The acquisition was the classical management attempt to buy their way to success/profitability in an area they were underserving. Sometimes it doesn’t work. In fact, this reminds me of the Walmart Jet acquisition, but I think even in a bad mix of cultures, Walmart received some gains that PetSmart did not.

Essentially, everything is being reset to where it was pre-acquisition, except for some financial wounds sustained and potential lessons lost(?) on PetSmart. Anyone that wants to be a sustainable/profitable retailer or e-tailer has to understand customer needs and attempt every day to exceed them while staying in the black.

Peter Charness
Trusted Member
3 years ago

I’m a bit puzzled actually (it’s Friday). Given the logic of unified commerce and the importance of providing customers what they want in whatever mode they choose to acquire product, splitting a successful online capability from an in-store one rather than creating a unified brand/experience seems counter-intuitive. But this seems to be purely a financial transaction and that is seldom based on what’s good for the customer or the store associates.

Matthew Pavich
3 years ago

As others have posted, this demonstrates a missed opportunity. PetSmart was a leader for in-store experience and Chewy provided an opportunity to really accelerate online sales and grow share. The inability to fully integrate the two into a multi-banner, omnichannel strategy to leverage those strengths and capabilities is unfortunate. It remains to be seen if the split will benefit the two parties, but it is clearly a bold move to sell off your ecommerce side in this current business environment.

Craig Sundstrom
Craig Sundstrom
Noble Member
3 years ago

It seldom looks good when something is UN-done so quickly: if the idea was a good one initially, then what’s changed? And if it wasn’t, then what does that say about the competency of management?

Ricardo Belmar
Active Member
3 years ago

I’m not sure either entity wins out in the end. There were obvious synergies that should have been realized over the past 3 years. Clearly, that did not happen. They remained siloed and failed to leverage each other’s strengths. PetSmart was not digitally savvy, while Chewy lacked stores, which ultimately would hinder their growth in this market.

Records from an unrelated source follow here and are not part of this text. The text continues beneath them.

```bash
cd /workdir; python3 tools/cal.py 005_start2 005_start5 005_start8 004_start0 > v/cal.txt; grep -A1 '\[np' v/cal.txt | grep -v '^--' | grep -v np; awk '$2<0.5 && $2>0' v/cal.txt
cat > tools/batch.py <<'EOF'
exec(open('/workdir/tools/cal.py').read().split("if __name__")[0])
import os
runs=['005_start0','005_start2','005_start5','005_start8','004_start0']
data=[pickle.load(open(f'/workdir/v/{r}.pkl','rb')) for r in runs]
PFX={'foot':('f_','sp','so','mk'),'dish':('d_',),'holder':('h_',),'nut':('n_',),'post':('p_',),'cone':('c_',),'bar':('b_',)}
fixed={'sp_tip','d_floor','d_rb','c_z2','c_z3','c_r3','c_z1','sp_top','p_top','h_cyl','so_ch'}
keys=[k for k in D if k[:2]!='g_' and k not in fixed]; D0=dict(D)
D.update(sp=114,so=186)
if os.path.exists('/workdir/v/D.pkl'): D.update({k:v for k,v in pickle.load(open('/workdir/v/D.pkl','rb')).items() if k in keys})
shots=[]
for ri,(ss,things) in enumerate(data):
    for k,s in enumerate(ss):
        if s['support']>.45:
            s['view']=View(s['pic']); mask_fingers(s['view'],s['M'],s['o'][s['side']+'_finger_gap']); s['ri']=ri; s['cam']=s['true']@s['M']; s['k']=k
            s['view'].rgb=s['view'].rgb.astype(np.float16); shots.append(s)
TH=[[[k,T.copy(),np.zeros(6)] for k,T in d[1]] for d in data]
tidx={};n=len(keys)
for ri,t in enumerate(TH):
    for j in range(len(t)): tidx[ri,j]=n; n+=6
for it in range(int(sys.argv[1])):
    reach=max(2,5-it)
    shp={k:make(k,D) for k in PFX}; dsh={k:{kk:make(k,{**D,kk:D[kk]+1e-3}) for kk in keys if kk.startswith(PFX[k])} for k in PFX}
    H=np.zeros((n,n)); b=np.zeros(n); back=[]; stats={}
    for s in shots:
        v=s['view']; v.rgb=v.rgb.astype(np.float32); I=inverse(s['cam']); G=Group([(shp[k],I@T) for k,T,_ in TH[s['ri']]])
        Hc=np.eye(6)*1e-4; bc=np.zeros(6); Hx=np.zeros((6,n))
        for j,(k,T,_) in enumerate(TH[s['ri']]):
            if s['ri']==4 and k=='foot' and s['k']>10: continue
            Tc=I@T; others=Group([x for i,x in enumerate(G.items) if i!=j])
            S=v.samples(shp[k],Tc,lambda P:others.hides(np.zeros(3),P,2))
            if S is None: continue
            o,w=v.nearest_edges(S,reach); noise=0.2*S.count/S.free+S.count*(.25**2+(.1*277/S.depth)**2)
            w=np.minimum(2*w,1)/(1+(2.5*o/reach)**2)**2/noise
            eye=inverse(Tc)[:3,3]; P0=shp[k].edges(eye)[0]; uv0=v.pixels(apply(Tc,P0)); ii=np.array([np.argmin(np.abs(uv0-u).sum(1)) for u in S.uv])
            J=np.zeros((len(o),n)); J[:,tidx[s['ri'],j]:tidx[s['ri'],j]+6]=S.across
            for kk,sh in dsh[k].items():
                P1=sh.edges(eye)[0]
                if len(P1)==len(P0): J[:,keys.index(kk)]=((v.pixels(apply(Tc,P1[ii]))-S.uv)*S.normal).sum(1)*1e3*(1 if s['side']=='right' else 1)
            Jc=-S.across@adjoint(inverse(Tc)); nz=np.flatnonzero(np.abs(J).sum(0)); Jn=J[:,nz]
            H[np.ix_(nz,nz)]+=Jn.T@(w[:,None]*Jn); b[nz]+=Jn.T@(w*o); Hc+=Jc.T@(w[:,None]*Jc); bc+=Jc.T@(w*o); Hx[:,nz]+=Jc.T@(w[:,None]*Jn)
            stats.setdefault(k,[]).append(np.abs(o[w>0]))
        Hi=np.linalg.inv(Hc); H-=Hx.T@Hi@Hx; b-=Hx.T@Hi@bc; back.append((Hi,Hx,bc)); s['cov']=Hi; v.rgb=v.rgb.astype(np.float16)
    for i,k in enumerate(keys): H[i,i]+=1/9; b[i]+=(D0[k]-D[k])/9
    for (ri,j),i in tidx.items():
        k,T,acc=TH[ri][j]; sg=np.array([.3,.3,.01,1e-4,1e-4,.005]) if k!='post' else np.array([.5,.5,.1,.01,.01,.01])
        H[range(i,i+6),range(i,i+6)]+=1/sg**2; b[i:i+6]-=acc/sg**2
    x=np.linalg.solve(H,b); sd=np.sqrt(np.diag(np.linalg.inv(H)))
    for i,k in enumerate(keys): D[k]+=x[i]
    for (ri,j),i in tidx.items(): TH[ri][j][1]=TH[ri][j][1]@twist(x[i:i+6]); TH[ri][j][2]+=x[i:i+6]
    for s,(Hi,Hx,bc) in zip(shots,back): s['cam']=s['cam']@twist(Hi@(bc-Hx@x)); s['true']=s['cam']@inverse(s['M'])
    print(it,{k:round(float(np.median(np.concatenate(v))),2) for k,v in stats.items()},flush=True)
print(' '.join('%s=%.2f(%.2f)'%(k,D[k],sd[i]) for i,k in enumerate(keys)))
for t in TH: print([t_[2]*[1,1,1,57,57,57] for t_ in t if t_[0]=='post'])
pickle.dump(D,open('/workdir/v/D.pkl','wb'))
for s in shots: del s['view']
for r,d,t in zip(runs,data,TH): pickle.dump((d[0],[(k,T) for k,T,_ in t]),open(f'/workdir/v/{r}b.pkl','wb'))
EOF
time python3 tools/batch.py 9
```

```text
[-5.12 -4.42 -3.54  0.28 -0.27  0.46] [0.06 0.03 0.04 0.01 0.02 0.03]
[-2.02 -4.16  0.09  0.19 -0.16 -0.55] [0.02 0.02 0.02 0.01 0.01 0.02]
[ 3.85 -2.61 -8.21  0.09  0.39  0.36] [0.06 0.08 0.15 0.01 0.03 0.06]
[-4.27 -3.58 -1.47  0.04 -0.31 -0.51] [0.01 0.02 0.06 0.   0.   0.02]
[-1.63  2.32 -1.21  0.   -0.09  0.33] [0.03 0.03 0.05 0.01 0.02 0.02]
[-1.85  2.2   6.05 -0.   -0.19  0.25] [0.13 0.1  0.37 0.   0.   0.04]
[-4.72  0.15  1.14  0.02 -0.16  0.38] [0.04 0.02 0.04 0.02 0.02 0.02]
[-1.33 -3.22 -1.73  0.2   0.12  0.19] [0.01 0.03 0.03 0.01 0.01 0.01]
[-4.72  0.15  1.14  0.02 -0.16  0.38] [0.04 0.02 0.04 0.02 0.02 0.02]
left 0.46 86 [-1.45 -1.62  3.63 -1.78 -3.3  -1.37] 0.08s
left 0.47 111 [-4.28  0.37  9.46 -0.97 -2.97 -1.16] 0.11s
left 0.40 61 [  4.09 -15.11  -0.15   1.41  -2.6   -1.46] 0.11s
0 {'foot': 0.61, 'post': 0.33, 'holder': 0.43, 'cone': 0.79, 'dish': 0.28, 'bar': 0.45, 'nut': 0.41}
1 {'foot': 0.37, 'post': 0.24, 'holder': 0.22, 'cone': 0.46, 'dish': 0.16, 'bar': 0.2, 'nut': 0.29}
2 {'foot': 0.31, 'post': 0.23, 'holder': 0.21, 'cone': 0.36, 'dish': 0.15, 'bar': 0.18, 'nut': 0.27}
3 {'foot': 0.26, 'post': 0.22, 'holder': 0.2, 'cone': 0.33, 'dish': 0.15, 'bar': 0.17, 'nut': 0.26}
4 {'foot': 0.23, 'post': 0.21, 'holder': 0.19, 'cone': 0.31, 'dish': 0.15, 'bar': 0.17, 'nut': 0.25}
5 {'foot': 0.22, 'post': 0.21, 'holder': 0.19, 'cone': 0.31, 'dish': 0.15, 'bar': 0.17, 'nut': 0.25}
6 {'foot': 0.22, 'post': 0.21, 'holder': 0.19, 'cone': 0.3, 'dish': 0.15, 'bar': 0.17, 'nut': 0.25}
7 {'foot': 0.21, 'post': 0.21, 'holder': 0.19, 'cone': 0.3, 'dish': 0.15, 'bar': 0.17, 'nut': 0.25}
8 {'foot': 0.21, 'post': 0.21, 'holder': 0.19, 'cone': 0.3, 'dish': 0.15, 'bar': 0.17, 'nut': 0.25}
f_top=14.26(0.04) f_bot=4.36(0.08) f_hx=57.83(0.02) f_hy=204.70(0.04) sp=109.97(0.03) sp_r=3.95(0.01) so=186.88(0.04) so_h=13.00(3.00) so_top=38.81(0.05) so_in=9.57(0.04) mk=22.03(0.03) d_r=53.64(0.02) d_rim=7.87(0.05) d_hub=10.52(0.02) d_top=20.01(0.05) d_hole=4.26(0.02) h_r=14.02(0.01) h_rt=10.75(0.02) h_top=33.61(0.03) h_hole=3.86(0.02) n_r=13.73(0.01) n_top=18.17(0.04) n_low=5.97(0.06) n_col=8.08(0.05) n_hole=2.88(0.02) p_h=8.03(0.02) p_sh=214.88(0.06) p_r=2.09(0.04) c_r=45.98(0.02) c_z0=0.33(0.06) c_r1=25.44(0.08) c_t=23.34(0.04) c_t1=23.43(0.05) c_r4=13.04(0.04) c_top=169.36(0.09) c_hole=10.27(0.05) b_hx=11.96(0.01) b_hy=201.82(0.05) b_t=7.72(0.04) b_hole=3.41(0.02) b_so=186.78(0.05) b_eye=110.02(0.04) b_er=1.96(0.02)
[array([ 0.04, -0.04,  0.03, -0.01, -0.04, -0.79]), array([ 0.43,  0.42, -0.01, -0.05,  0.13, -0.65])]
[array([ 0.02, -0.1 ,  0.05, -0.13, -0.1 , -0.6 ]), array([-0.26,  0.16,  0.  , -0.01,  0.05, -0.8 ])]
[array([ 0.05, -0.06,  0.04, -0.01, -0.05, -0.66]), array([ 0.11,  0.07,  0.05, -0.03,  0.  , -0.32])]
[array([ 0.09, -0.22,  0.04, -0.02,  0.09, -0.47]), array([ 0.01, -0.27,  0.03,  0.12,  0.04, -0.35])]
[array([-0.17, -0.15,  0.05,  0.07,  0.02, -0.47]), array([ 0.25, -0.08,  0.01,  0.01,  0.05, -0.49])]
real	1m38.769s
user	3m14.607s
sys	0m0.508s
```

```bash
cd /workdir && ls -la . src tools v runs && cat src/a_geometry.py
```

Then COVID happened and changed everything.

Pet owners seem to have discovered a new friend with online pet supplies. Chewy is obviously better positioned to capitalize on that. Still, without the benefit of a store footprint to facilitate distribution in an equivalent way Target has done, I don’t see them having long-term success in a post-pandemic world.

PetSmart is going to be saddled with a mountain of debt, and we’ve seen this story play out many times over. Unfortunately, the ending is usually a tragic one, and since there isn’t much evidence that PetSmart learned some digital know-how from Chewy, I don’t expect the outlook to be a good one for them.